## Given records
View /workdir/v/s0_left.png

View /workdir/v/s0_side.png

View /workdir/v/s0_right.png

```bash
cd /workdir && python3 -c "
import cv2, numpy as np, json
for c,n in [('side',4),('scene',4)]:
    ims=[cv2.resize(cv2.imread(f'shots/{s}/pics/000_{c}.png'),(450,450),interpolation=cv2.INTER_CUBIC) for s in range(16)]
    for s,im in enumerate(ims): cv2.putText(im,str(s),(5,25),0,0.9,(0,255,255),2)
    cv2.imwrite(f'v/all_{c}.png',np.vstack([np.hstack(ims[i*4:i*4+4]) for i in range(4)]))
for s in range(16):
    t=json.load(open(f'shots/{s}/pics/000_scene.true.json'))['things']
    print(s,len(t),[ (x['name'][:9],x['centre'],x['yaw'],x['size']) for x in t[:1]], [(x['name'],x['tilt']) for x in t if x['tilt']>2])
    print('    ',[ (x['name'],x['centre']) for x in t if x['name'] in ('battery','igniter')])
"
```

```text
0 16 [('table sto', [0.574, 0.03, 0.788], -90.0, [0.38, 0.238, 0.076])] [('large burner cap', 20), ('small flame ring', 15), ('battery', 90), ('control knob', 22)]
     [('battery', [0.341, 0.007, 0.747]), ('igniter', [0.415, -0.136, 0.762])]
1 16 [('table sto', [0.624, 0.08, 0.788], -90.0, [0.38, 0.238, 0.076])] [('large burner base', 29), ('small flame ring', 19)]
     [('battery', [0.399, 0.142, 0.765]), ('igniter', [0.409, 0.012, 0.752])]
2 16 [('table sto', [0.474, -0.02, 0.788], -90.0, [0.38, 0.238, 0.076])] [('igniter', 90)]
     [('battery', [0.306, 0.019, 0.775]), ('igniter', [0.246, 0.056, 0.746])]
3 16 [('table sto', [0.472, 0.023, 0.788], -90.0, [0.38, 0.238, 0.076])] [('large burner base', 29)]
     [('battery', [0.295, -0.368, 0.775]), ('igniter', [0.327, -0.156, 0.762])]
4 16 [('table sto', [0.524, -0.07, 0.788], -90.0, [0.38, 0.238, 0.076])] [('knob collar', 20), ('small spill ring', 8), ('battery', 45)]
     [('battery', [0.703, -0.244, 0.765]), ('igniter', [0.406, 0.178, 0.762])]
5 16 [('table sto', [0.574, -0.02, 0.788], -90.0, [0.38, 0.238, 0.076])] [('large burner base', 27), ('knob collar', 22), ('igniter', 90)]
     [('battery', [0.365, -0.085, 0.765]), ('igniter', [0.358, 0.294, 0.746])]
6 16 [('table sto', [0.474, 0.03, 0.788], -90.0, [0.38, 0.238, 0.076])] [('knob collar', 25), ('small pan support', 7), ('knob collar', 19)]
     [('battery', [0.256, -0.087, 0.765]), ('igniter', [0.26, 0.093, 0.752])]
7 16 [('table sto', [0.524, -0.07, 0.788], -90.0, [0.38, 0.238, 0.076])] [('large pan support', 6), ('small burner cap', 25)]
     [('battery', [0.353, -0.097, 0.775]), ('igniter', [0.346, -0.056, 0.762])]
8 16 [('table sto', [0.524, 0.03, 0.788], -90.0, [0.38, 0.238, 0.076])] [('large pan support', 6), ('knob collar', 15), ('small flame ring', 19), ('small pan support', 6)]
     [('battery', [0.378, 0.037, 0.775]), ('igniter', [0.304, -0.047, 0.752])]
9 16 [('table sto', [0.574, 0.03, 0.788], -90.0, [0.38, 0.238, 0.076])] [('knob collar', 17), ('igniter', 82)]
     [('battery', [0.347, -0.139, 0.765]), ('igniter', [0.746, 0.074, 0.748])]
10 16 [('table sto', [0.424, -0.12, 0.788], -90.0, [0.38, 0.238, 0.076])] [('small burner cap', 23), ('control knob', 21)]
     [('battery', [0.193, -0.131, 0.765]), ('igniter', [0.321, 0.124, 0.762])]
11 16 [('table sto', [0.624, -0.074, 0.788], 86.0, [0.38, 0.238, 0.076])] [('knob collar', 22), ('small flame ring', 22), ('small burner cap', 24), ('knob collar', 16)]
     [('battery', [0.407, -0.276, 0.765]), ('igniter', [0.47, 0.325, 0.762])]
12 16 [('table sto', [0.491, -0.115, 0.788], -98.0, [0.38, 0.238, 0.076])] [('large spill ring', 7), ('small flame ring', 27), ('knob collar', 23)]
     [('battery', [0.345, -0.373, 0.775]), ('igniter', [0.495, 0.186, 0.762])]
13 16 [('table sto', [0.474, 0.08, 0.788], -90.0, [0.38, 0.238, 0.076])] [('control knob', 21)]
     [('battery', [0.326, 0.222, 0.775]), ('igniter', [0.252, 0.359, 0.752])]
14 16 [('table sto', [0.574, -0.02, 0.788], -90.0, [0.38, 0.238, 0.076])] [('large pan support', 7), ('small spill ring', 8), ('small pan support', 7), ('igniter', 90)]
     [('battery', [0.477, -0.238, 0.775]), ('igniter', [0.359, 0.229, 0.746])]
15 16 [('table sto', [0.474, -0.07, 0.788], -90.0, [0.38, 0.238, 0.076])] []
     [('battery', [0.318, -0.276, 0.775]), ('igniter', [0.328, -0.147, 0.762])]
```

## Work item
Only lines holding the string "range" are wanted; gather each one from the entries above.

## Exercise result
    ims=[cv2.resize(cv2.imread(f'shots/{s}/pics/000_{c}.png'),(450,450),interpolation=cv2.INTER_CUBIC) for s in range(16)]
    cv2.imwrite(f'v/all_{c}.png',np.vstack([np.hstack(ims[i*4:i*4+4]) for i in range(4)]))
for s in range(16):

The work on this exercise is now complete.